An article is a written work via print or online. Articles can feature news, research results, academic analysis or debates. They can appeal to the general interest, like daily newspapers, or to a niche market, such as dental magazines, etc. The main purpose is to educate the reader.

Examples of an Article.

  • Dentist’s advice on how to prevent gum disease.
  • Information on new technology in dentistry.
  • Comparing and contrasting different teeth whitening options.

How to Write an Article

  1. Headline:
    1. Keywords: Mention keywords related to the subject matter or hot trends that are newsworthy.
    2. Attention-getting: A well-written headline will draw a reader to the article.
    3. Style: Written in an abbreviated style—not in a complete sentence. Example: Brushing Teeth Lowers Dental Health Risk
  2. Byline:
    1. Format: Give name and position of the writer.
  3. Lead:
    1. Goal: Sum up the article. The lead sets the tone and draws the reader to keep reading.
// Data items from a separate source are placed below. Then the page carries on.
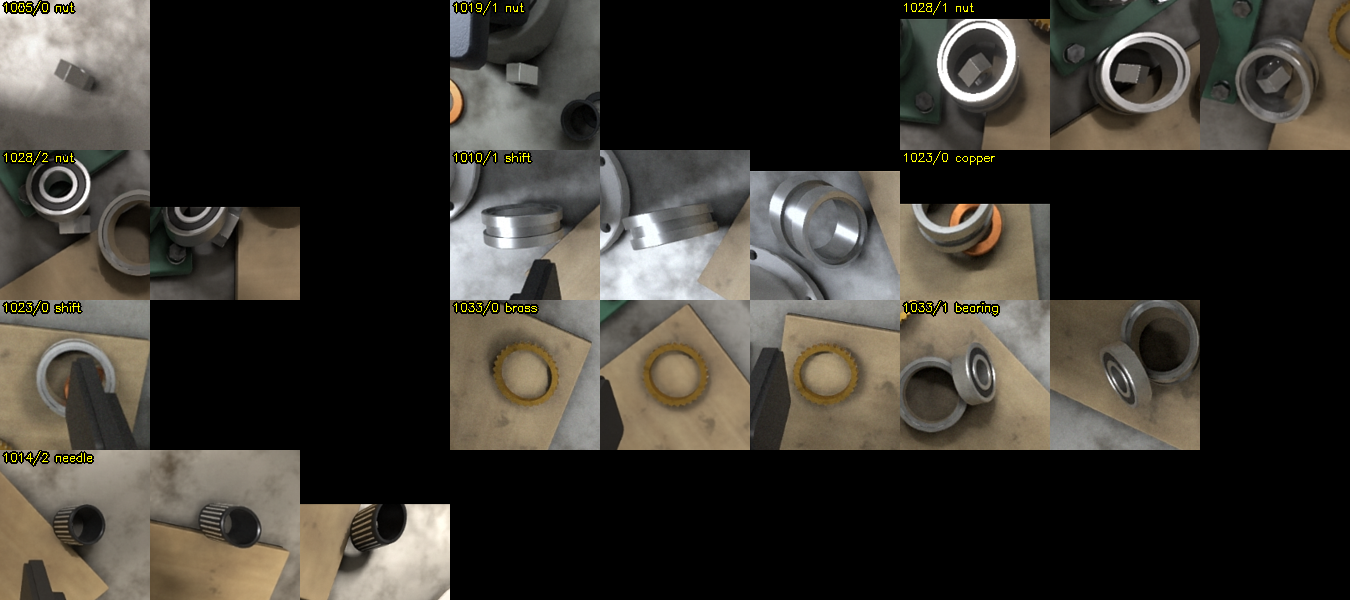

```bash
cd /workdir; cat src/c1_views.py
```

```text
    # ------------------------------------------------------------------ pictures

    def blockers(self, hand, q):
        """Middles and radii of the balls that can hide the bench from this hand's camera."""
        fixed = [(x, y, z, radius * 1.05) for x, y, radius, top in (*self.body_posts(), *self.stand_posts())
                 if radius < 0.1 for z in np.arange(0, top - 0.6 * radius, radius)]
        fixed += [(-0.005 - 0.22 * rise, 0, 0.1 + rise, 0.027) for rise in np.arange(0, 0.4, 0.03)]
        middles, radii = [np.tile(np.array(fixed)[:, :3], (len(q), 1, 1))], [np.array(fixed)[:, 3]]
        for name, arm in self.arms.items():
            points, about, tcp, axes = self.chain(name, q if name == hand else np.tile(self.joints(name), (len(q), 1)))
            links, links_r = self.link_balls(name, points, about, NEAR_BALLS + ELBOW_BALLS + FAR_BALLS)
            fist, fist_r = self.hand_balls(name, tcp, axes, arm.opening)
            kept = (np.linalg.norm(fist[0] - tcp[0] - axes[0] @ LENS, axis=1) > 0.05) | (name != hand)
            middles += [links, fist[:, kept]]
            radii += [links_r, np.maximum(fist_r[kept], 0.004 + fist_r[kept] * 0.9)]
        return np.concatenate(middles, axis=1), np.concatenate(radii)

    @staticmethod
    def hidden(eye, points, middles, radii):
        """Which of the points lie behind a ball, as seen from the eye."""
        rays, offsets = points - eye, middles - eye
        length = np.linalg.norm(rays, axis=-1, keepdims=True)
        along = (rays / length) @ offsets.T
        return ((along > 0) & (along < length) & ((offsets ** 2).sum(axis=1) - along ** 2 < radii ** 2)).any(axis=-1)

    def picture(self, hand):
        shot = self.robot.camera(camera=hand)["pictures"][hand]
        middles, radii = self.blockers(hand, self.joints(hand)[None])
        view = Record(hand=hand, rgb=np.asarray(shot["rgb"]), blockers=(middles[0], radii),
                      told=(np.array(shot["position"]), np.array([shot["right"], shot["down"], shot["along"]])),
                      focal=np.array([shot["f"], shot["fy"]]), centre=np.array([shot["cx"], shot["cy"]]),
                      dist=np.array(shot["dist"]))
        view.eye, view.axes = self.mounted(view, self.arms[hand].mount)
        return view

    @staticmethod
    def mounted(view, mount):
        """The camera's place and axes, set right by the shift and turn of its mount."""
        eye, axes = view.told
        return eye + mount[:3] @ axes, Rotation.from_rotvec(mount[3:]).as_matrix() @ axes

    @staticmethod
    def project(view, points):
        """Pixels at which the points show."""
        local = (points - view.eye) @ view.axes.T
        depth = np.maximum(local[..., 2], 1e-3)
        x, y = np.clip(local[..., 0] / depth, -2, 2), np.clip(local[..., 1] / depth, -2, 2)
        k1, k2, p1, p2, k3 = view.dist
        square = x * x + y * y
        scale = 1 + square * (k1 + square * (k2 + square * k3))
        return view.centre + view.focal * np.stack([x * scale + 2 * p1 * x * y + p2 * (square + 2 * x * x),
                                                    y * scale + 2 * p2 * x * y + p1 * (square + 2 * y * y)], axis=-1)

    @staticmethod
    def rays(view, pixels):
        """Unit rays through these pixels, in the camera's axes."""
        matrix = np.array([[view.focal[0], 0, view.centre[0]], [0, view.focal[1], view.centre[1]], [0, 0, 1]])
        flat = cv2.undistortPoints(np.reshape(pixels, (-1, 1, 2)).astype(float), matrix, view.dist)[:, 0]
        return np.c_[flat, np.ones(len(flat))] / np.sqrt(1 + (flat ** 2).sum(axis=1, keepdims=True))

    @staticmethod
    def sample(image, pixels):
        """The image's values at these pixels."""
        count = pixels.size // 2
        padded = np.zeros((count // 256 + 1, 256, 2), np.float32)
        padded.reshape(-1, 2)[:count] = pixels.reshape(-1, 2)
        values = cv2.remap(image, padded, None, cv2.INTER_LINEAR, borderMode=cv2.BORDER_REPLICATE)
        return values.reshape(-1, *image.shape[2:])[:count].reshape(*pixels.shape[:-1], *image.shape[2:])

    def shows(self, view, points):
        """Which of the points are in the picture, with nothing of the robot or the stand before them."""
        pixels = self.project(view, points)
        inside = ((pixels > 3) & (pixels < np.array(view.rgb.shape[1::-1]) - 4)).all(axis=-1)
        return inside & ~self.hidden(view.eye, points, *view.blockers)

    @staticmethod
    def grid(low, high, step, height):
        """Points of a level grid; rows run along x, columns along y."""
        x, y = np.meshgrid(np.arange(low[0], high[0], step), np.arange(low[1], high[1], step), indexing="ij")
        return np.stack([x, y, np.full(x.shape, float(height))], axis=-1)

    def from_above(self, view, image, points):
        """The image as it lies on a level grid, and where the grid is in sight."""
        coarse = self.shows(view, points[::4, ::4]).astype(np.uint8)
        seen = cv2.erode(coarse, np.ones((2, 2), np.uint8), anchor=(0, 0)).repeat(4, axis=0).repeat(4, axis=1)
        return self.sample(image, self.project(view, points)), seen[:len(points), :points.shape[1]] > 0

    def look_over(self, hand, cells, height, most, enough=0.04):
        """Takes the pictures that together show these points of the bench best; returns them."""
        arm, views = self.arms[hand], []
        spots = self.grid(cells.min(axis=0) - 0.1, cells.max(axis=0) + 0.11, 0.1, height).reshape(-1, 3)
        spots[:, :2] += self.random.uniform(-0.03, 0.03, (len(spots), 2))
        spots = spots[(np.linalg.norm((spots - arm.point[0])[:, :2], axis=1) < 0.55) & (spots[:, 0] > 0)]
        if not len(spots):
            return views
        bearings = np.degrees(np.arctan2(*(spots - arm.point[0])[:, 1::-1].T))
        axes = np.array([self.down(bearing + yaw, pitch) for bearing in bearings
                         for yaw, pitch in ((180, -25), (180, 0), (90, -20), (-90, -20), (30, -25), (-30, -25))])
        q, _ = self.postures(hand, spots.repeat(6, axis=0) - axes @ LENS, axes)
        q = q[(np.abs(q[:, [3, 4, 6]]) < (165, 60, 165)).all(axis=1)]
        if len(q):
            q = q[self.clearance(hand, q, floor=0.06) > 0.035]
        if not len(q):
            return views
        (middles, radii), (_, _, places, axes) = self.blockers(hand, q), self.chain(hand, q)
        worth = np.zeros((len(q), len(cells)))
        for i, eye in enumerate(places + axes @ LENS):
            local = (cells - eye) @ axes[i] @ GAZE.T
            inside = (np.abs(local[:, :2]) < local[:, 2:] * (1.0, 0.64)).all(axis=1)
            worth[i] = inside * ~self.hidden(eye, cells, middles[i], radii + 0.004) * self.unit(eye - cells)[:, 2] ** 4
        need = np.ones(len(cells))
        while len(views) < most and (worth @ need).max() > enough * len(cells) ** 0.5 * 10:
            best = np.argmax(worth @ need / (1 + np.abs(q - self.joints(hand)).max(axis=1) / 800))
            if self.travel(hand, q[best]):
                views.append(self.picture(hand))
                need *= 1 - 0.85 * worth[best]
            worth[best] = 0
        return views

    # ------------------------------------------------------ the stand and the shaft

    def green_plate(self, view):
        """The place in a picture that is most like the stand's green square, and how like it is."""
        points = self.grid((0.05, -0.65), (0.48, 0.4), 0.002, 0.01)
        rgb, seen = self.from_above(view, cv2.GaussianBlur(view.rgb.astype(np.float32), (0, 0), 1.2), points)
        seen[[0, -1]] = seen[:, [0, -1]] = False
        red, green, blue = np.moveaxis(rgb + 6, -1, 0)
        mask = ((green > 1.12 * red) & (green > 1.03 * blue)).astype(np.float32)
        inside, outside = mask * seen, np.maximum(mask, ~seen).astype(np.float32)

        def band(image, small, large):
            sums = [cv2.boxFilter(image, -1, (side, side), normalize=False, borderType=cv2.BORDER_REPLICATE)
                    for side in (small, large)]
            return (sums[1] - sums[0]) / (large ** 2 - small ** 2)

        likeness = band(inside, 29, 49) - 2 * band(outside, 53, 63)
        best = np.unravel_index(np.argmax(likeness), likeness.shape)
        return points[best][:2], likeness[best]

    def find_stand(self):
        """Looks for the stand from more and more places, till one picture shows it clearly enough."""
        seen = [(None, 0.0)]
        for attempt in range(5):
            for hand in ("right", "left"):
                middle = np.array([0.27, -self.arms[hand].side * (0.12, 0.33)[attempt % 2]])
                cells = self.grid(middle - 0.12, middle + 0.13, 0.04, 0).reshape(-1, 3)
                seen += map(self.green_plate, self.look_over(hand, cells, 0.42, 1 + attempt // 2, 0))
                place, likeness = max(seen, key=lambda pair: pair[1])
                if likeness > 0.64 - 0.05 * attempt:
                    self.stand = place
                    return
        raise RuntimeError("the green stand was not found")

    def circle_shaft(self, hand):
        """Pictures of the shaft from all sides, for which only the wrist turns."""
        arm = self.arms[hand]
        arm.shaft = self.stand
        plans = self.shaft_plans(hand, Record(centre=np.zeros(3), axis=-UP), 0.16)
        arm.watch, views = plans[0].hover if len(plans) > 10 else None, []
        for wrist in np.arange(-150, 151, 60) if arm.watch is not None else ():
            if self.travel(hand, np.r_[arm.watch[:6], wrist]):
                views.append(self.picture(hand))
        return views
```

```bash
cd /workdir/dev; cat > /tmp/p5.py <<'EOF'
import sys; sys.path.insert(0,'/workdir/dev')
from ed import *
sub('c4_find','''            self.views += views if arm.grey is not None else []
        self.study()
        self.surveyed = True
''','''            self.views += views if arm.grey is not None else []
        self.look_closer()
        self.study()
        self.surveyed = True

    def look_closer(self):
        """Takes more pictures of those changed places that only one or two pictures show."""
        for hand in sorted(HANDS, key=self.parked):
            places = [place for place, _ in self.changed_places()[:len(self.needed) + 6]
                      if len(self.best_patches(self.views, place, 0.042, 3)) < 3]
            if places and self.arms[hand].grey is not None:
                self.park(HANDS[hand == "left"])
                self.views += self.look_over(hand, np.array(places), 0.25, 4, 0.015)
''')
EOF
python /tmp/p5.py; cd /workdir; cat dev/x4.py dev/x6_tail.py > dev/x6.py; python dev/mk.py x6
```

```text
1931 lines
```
This is the first paragraph of the article and answers the who, what, where, when, why and how questions.
  4. Body:
    1. Content: Details based off of the lead.
    2. Style:
      1. Chronological
      2. Cause and effect
      3. Classification
      4. Compare and contrast
      5. List
      6. Question and answer
    3. Quotes: Mentions from someone within the company or interest gives the press release a human element.
  5. Conclusion:
    1. Style: End with a quote, descriptive scene, a play on the title or a summary statement.